February 9, 2024
RedHill Biopharma Ltd.
21 Ha'arba'a Street
Tel Aviv, 6473921
Ladies and Gentlemen:
We have acted as Israeli counsel to RedHill Biopharma Ltd., an Israeli company organized under the laws of the State of Israel (the “Company”), in connection with the preparation and filing of a Registration Statement on Form F-1 (the “Registration Statement”) under the Securities Act of 1933, as amended (the “Act”), to be filed with the Securities and Exchange Commission. The Registration Statement relates to the proposed resale by the selling shareholders named in the Registration Statement of up to an aggregate of 10,600,000American Depositary Shares (the "ADSs") each representing 400 ordinary shares, par value NIS 0.01 per share, of the Company (the “Ordinary Shares”), issuable upon exercise of warrants to purchase ADSs (“Warrants”) issued by the Company to the selling shareholders as described in the Registration Statement and the prospectus contained therein. The ADSs may be sold from time to time as set forth in the Registration Statement and the prospectus contained therein.
In connection with this opinion, we have examined and relied upon the Registration Statement, the Company’s Amended and Restated Articles of Association, and such statutes, regulations, corporate records, documents, certificates and such other instruments that we have deemed relevant and necessary for the basis of our opinions hereinafter expressed. In such examination, we have assumed: (i) the authenticity of original documents and the genuineness of all signatures; (ii) the conformity to the originals of all documents submitted to us as copies; (iii) the truth, accuracy and completeness of the information, representations and warranties contained in the corporate records, documents, certificates and instruments we have reviewed; (iv) the due execution and delivery of all documents where due execution and delivery are a prerequisite to the effectiveness thereof; and (v) the legal capacity of all natural persons.
We are members of the Israel Bar, and we express no opinion as to any matter relating to the laws of any jurisdiction other than the laws of the State of Israel and have not, for the purpose of giving this opinion, made any investigation of the laws of any other jurisdiction than the State of Israel. The opinions set forth herein are made as of the date hereof. We assume no obligation to revise or supplement any of these opinions to reflect any changes of law or fact that may occur after the date hereof.

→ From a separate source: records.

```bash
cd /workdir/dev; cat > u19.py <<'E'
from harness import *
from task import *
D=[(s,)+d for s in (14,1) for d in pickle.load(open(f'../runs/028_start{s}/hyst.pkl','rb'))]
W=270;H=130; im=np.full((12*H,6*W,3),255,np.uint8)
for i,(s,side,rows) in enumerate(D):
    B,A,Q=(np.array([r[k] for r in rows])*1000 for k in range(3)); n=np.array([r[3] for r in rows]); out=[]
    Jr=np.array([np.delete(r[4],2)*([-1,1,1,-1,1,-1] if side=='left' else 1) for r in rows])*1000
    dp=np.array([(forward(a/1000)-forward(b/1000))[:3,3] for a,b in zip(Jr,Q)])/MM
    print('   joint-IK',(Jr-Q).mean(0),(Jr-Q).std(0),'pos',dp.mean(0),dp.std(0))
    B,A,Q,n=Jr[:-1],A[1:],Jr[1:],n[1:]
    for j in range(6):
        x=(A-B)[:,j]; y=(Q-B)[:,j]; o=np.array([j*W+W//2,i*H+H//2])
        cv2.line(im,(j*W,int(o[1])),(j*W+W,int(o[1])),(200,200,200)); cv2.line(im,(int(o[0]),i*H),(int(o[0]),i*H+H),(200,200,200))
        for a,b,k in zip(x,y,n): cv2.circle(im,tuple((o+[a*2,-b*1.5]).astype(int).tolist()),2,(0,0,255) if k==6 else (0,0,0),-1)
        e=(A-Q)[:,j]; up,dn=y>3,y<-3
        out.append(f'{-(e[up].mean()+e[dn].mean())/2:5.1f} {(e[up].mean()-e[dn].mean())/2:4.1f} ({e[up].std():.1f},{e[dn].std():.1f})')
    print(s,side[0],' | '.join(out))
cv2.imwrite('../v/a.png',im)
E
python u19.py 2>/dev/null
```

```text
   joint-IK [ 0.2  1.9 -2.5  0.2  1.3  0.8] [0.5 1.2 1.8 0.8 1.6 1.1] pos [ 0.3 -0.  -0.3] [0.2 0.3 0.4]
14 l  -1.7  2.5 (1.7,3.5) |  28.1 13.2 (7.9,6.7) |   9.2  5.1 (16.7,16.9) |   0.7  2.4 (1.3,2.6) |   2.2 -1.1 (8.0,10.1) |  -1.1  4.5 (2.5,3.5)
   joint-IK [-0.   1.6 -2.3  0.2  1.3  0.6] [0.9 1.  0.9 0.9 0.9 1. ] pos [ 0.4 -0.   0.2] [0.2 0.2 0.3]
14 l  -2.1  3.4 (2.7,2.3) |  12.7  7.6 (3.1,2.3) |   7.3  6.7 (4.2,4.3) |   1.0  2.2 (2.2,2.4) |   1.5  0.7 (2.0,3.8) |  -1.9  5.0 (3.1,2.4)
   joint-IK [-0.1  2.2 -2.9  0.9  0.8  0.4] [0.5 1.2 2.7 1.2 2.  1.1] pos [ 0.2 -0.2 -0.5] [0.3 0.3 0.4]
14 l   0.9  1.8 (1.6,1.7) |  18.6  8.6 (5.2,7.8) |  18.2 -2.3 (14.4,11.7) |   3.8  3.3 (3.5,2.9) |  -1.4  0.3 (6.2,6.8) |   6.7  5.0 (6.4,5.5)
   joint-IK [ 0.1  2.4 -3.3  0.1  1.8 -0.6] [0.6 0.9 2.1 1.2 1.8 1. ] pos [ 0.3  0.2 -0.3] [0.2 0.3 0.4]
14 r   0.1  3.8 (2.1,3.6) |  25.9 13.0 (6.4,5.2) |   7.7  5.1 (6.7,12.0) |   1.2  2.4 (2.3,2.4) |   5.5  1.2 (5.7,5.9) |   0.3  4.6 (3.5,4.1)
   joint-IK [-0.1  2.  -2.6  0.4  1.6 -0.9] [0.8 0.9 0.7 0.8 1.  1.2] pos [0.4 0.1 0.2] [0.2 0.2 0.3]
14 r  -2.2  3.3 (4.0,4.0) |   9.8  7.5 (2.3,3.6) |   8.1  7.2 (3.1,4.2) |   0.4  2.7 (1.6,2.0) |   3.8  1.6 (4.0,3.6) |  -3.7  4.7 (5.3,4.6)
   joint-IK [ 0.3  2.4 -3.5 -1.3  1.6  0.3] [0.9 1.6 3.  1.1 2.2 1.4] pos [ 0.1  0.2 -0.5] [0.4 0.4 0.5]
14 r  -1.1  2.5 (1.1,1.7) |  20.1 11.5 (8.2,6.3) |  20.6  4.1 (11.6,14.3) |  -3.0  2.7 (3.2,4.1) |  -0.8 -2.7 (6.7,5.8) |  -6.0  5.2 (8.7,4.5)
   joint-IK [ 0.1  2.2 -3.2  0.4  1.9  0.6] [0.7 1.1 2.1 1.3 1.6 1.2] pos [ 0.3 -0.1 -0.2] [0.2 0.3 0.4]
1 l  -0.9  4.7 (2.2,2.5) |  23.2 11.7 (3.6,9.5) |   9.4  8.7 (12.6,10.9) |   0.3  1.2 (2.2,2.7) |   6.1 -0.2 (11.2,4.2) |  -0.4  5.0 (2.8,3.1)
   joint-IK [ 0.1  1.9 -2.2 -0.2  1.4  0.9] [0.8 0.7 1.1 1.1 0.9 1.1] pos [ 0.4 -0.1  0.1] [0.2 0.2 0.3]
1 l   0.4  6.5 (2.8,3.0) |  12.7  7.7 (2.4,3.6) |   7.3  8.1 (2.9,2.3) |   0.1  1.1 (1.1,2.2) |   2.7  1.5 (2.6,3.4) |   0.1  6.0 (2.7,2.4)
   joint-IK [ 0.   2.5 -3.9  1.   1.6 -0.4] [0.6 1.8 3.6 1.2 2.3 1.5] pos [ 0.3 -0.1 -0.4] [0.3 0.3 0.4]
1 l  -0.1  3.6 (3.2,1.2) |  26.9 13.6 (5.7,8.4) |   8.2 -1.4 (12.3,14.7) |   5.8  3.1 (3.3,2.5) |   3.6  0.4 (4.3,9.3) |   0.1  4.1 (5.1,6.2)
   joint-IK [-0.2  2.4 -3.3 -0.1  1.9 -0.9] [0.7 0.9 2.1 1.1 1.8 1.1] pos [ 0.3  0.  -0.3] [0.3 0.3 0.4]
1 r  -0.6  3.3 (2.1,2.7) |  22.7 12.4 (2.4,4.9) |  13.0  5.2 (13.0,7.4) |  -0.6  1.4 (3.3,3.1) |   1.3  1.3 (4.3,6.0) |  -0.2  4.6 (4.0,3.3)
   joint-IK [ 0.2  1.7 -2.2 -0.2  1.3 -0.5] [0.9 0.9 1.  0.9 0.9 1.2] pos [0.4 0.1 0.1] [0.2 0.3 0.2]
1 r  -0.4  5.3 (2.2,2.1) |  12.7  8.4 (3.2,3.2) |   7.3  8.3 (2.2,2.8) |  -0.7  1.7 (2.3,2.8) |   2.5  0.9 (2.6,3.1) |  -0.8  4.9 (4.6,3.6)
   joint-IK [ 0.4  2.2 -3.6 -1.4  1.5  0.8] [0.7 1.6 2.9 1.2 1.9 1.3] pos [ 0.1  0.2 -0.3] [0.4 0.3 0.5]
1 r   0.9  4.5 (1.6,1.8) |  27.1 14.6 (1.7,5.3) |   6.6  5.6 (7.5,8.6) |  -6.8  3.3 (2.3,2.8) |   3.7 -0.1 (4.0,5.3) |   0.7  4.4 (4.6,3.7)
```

This opinion is expressly limited to the matters set forth above, and we render no opinion, whether by implication or otherwise, as to any other matters.
On the basis of the foregoing, and in reliance thereon, we are of the opinion that the ordinary shares underlying the ADSs being registered pursuant to the Registration Statement have been duly authorized by the Company and, when issued upon exercise of the Warrants in accordance with their terms and payment of the exercise price for the ADSs thereunder, will be validly issued, fully paid and non-assessable.
We hereby consent to the filing of this opinion as an exhibit to the Registration Statement. In giving such consent, we do not admit that we are “experts” within the meaning of such term as used in the Securities Act, or the rules and regulations of the Commission issued thereunder with respect to any part of the Registration Statement, including this opinion as an exhibit or otherwise.
Very truly yours,
/s/ Goldfarb Gross Seligman & Co.
Goldfarb Gross Seligman & Co.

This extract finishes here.